Walter weiß aber auch, dass er sich angreifbar macht, wenn er mit Leistner den wohl zweikampfstärksten Verteidiger weiter auf der Bank schmoren lässt. Der 30-Jährige schritt am Sonnabend wortlos auf den Platz, als ein Fan ihm zurief: „Gegen den Langen von St. Pauli hättest du deinen Spaß gehabt.“ Wie lange Leistner intern ruhig bleibt, ist wohl nur eine Frage der Ergebnisse.

Wenig Raum für Entschuldigungen gab Walter am Tag nach dem Derby der strittigen Szene um Bakery Jatta.
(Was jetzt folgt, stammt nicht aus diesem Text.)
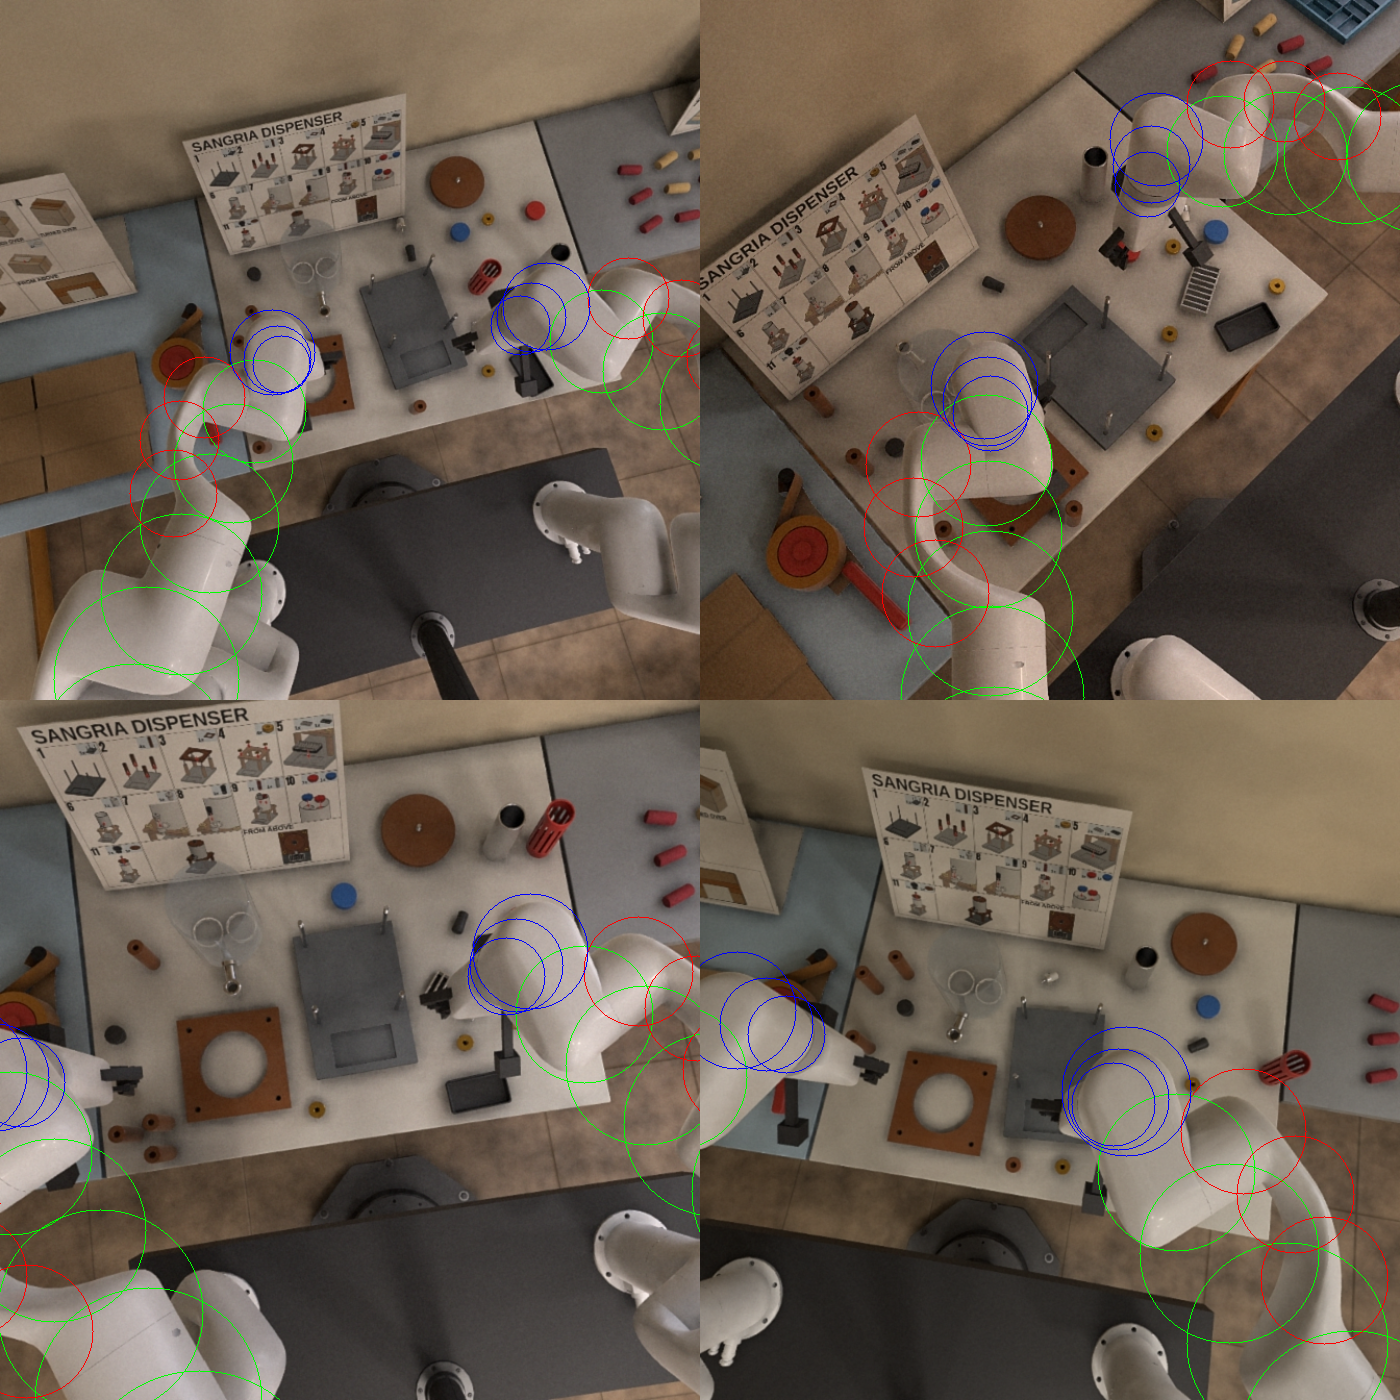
Der Gambier wurde in der 53. Minute beim Stand von 1:1, der besten Phase des HSV, klar gefoult. Doch nicht einmal Videoschiedsrichter Günter Perl griff ein. Walter ärgerte sich auch über den Assistenten. „Der Linienrichter hatte freie Sicht. Es war unstrittig, dass das ein Elfmeter war. Ich finde es zweifelhaft, dass man sich das nicht noch einmal anguckt“, sagte Walter. Dabei wollte er es aber belassen. „Das soll nicht als Ausrede dienen. Ich suche die Fehler woanders. Gerade die Art, wie wir die Tore kassiert haben, war zu einfach. Da hatten wir ein schlechtes Zweikampfverhalten.“

HSV: Nach dem Derby ist vor dem Derby

Der HSV steht nun unter Druck, sein nächstes Heimspiel gegen Darmstadt zu gewinnen. Mit möglichen Spuren, die das Derby hinterlassen könnte, will sich der Trainer nicht lange aufhalten. „Ich versuche, dass unsere Derbybilanz in der Rückrunde besser wird. Und wir haben ja noch andere Derbys in der Vorrunde.“ Zum Beispiel in fünf Wochen. Dann muss der HSV zum Nordderby nach Bremen.